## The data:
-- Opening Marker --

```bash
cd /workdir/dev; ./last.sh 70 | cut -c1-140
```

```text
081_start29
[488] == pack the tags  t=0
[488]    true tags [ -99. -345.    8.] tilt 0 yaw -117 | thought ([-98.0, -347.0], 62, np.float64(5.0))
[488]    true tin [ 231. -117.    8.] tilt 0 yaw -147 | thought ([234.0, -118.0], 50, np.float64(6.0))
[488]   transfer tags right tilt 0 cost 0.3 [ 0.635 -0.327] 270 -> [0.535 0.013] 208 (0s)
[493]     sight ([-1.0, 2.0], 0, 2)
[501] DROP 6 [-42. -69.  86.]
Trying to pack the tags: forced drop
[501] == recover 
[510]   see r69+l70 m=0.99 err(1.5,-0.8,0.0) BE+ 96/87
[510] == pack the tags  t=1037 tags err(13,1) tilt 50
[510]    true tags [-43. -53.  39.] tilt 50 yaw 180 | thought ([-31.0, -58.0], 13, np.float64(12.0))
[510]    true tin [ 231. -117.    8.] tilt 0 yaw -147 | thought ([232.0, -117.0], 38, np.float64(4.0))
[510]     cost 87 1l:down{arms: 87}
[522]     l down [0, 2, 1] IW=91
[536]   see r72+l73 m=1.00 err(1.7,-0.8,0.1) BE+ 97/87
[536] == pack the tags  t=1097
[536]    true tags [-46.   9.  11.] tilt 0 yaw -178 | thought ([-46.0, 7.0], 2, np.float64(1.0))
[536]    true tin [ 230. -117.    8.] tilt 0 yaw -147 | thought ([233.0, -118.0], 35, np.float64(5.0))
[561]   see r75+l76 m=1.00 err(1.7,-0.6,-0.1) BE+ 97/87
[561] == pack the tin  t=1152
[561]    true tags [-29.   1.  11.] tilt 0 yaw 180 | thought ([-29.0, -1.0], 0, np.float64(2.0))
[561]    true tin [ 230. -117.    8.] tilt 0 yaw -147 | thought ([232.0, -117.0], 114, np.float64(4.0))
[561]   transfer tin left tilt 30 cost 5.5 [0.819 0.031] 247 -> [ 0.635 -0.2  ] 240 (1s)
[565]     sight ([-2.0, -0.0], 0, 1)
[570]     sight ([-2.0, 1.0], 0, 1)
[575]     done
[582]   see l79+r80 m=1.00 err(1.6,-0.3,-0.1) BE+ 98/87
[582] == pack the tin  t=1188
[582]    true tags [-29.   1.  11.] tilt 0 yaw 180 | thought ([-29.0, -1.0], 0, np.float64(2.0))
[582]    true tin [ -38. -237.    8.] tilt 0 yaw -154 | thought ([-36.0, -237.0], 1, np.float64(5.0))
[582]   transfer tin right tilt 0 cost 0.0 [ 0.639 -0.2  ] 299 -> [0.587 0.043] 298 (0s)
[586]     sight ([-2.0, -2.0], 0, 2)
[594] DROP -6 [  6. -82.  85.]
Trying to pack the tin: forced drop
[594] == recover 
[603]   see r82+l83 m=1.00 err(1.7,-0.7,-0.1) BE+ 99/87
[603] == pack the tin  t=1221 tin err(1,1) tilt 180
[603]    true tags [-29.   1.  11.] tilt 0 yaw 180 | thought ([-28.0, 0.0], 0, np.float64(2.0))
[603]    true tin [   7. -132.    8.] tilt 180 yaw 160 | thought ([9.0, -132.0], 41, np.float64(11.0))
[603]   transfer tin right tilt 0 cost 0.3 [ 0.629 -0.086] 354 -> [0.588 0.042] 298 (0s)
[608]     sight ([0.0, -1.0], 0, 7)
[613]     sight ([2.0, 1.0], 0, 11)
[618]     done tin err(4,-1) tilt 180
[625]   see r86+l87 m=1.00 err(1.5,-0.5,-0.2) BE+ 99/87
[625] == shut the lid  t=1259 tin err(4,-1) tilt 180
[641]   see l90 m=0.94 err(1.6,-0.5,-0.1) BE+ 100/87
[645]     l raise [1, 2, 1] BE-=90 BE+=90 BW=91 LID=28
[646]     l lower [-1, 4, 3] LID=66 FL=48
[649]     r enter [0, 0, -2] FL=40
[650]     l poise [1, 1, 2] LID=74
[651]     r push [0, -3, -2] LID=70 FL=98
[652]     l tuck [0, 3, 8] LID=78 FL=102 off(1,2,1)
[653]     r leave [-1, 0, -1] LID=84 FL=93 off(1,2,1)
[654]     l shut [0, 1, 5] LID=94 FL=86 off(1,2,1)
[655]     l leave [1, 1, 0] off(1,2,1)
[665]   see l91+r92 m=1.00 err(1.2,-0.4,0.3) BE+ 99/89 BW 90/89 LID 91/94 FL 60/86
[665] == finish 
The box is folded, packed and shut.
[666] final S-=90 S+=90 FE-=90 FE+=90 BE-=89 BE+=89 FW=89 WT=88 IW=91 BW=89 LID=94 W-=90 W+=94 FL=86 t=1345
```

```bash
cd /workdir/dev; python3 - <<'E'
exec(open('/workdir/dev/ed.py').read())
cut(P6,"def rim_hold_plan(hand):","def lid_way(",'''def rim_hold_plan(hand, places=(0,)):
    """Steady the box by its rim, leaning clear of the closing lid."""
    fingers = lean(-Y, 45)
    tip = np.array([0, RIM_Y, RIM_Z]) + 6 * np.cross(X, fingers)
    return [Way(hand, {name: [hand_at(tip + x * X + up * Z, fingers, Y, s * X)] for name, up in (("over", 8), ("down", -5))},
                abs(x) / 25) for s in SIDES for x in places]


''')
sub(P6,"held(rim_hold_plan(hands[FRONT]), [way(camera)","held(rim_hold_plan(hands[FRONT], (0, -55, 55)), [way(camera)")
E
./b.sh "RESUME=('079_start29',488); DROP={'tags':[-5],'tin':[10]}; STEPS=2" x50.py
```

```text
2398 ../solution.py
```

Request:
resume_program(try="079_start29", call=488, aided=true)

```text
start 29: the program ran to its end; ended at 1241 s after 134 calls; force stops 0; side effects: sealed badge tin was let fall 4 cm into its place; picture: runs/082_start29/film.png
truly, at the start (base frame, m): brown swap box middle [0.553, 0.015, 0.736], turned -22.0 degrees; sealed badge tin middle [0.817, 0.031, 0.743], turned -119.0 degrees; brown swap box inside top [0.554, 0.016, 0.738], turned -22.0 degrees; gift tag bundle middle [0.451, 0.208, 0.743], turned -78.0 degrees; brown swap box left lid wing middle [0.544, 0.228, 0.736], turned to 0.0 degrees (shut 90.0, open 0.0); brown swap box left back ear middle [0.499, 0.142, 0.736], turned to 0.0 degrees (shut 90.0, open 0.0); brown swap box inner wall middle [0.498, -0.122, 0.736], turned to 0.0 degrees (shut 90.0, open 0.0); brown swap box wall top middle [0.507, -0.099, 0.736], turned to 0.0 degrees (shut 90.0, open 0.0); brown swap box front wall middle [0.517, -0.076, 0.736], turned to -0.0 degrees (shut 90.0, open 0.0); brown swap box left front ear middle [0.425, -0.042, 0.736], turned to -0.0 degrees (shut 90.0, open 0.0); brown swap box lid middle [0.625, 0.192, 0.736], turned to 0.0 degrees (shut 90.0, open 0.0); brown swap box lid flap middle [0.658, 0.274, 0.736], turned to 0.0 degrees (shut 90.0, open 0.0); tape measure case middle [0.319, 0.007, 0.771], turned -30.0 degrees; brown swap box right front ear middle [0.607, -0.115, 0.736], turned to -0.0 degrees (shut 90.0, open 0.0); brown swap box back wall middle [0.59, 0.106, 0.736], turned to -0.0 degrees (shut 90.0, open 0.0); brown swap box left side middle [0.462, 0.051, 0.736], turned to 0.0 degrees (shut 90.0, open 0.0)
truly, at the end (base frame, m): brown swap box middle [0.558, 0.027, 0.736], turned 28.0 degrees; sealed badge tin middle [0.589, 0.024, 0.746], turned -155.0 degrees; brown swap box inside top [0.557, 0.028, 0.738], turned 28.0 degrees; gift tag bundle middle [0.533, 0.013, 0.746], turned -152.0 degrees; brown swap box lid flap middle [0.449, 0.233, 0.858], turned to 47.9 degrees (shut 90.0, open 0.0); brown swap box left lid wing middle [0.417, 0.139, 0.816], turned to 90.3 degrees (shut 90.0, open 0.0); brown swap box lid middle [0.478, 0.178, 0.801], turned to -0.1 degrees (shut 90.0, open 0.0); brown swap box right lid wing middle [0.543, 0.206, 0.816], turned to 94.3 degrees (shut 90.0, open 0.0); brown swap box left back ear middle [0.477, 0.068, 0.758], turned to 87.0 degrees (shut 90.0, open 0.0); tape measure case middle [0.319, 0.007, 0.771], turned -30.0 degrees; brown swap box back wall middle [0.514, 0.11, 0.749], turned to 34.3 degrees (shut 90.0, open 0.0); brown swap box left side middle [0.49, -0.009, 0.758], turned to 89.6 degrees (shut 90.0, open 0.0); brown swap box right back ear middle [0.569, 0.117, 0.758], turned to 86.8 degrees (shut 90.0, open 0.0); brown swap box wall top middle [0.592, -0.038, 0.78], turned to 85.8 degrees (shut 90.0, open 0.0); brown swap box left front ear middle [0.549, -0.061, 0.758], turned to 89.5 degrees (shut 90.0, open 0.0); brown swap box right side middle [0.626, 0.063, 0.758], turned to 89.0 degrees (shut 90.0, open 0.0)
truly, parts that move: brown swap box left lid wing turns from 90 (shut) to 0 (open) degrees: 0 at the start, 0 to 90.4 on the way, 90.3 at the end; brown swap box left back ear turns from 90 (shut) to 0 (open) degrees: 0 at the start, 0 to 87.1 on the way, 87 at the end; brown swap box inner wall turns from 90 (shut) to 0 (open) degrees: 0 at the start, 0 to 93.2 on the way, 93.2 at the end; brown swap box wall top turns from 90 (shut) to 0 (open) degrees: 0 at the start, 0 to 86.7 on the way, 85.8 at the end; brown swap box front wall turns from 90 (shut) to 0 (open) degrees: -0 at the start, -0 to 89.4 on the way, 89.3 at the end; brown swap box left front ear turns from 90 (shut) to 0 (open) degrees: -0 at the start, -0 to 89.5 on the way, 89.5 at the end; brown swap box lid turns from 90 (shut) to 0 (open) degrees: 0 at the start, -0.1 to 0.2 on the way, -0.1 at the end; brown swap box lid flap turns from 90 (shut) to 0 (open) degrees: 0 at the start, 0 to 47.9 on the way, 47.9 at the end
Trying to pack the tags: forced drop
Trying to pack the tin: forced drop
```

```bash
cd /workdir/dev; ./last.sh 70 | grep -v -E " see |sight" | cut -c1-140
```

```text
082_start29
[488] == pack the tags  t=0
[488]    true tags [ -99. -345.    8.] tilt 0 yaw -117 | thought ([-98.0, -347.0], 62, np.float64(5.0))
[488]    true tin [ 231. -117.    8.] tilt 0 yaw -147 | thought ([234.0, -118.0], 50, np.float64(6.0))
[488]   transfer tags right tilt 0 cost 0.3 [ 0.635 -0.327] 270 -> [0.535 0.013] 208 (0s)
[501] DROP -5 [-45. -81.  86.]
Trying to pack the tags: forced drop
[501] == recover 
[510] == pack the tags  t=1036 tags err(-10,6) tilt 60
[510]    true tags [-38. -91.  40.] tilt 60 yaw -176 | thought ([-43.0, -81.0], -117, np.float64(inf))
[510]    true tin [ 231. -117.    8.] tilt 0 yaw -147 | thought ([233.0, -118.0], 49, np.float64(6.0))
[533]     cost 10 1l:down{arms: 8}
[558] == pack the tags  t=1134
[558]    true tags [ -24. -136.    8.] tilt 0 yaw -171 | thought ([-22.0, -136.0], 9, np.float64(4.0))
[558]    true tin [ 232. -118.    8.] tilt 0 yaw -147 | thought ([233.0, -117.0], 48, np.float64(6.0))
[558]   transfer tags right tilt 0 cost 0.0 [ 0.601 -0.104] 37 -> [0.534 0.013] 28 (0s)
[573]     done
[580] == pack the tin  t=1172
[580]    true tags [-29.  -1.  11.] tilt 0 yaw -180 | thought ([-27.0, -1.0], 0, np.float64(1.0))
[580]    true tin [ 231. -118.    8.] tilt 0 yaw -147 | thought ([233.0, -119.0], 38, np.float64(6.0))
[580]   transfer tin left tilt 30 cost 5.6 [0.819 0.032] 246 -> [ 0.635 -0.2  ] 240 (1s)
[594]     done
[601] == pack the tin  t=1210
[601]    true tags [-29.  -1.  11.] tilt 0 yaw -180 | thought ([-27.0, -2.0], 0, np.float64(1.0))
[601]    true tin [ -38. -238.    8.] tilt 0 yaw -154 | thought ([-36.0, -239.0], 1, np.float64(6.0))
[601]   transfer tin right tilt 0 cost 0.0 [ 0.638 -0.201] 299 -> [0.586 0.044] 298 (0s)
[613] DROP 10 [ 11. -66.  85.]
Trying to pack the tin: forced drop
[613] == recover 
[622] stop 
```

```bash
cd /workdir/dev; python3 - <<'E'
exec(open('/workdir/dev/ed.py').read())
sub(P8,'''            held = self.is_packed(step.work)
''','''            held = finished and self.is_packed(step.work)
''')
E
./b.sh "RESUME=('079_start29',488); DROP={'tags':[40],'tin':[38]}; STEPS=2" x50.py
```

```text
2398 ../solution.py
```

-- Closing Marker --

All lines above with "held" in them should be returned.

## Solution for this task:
sub(P6,"held(rim_hold_plan(hands[FRONT]), [way(camera)","held(rim_hold_plan(hands[FRONT], (0, -55, 55)), [way(camera)")
sub(P8,'''            held = self.is_packed(step.work)
''','''            held = finished and self.is_packed(step.work)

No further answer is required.